A further recovery in real narrow money growth would suggest a stronger economy in late 2017. Treasury yields could move higher in anticipation of this prospect and as upward pressure on wage growth keeps the Fed on a tightening tack.
UK money trends signalling H2 economic slowdown
Soft UK GDP growth in the first quarter of 2017 partly reflected pay-back for a strong fourth quarter and a recovery seems likely in the current quarter. Monetary trends, however, have deteriorated significantly since the autumn, suggesting notably weaker second-half economic performance.
The preliminary estimate of a 0.3% rise in GDP in the first quarter released last week was in line with the suggestion from monthly data – see previous post. The preference here is to focus on six-month or two-quarter changes to assess trends in economic series. The weak first-quarter GDP rise followed a 0.7% fourth-quarter gain, which could be revised higher later this month, based on recent services turnover data. Growth across the two quarters, therefore, is currently estimated at 1.0%, or 1.9% at an annualised rate – faster than in the US (1.4%) and the same as in Euroland.
This solid performance was signalled by monetary trends – six-month growth of real (i.e. inflation-adjusted) narrow and broad money remained elevated through September / October 2016 and typically leads economic momentum by six to 12 months. On this basis, economic news may remain reasonably positive in the current quarter, with GDP growth recovering from the first-quarter disappointment.

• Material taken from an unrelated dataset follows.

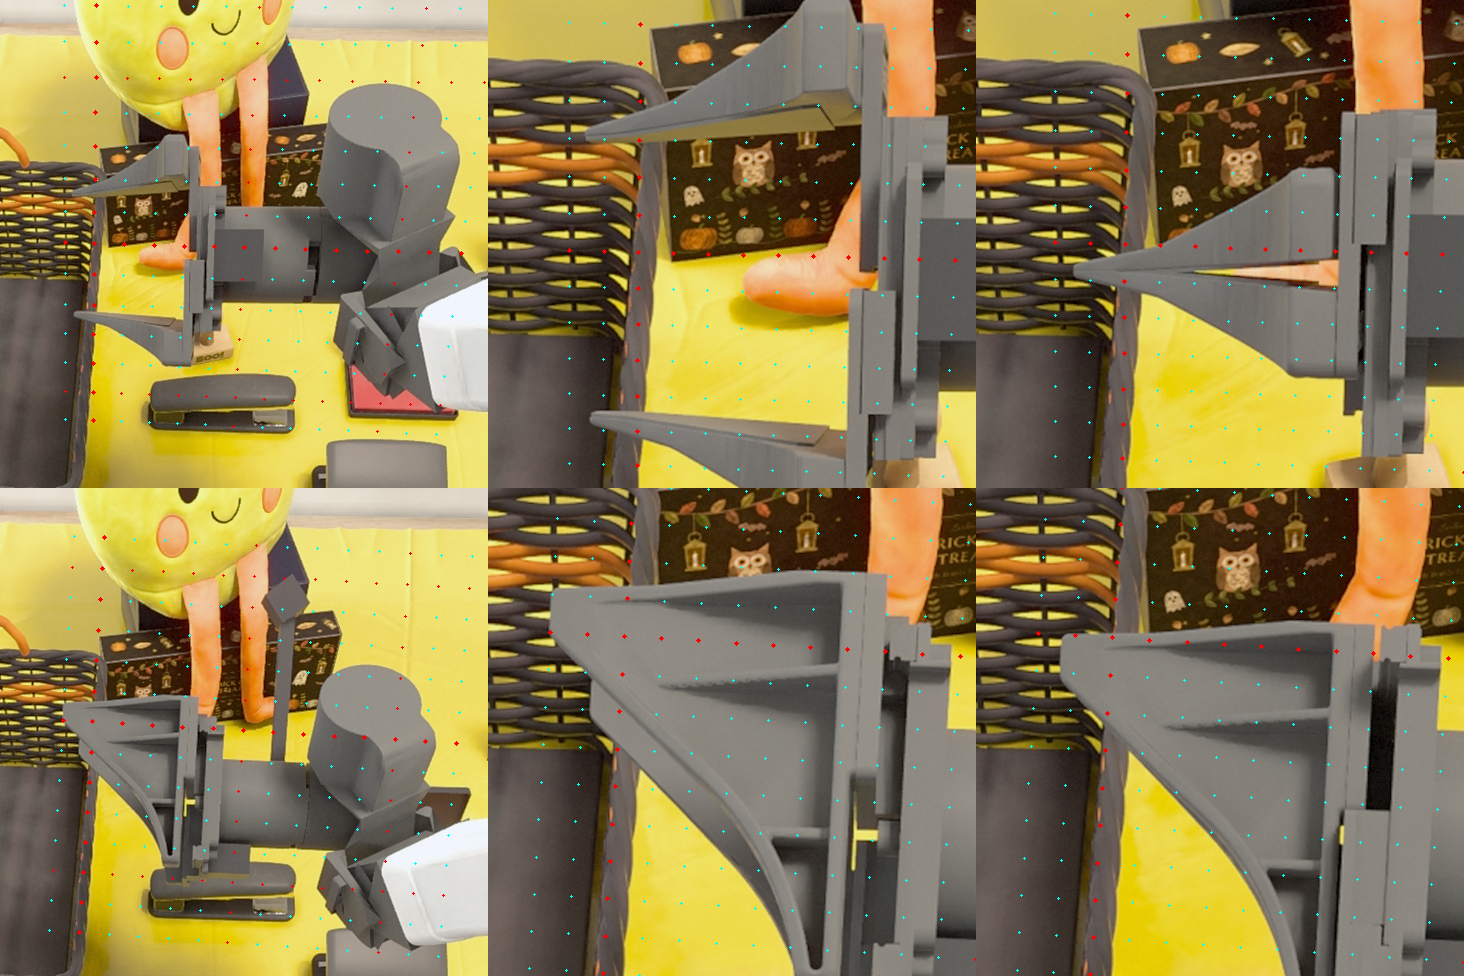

Real money measures, however, slowed sharply around year-end, reflecting both lower nominal growth and faster inflation. March numbers released today were respectable in month-on-month terms but failed to reverse the deteriorating trend. The preferred narrow and broad aggregates here are non-financial M1 and non-financial M4, comprising money holdings of households and private non-financial corporations (PNFCs). Six-month growth rates of these aggregates, deflated by consumer prices (seasonally adjusted), were the weakest since 2011-12 – see first chart.
The real money measures are not yet contracting, as they did before the 2011-12 “double dip” scare. The fall in six-month growth, however, has been comparable in scale to the 2010-11 decline. GDP expansion averaged only 1.3% at an annualised rate in the two years to end-2012 – similar sluggishness may be in prospect unless monetary trends revive.
Annual growth of nominal non-financial M1 and non-financial M4 fell to 8.5% and 5.2% respectively in March, suggesting that annual nominal GDP expansion will moderate later in 2017 – second chart. Money trends are now notably weaker in the UK than Euroland, where annual growth of non-financial M1 and non-financial M3 rose further to 10.1% and 6.1% respectively in March – see previous post.
Annual growth of the Bank of England’s M4ex measure is stronger than that of the non-financial M4 aggregate tracked here, at 6.7% in March – second chart. M4ex continues to be inflated by a rapid rise in money holdings (and bank borrowing) of non-bank financial institutions, excluding intermediaries (i.e. insurance companies and pension funds, other fund managers and securities dealers). Such holdings increased by 16.4% in the year to March but have little if any implication for near-term economic prospects.
The third chart breaks out household and corporate real narrow money growth. The household component is weaker, consistent with a consumption-led economic slowdown.
The MPC is in a dilemma of its own making. Inflation is on course to rise significantly in 2017-18 in lagged response to monetary acceleration in 2015-16. The MPC should have leant against this pick-up by tightening policy in 2016 – the post-Brexit-vote easing was badly misjudged. It will be reluctant to correct this mistake against a backdrop of slowing economic momentum but inaction risks encouraging further sterling selling and entrenching higher inflation.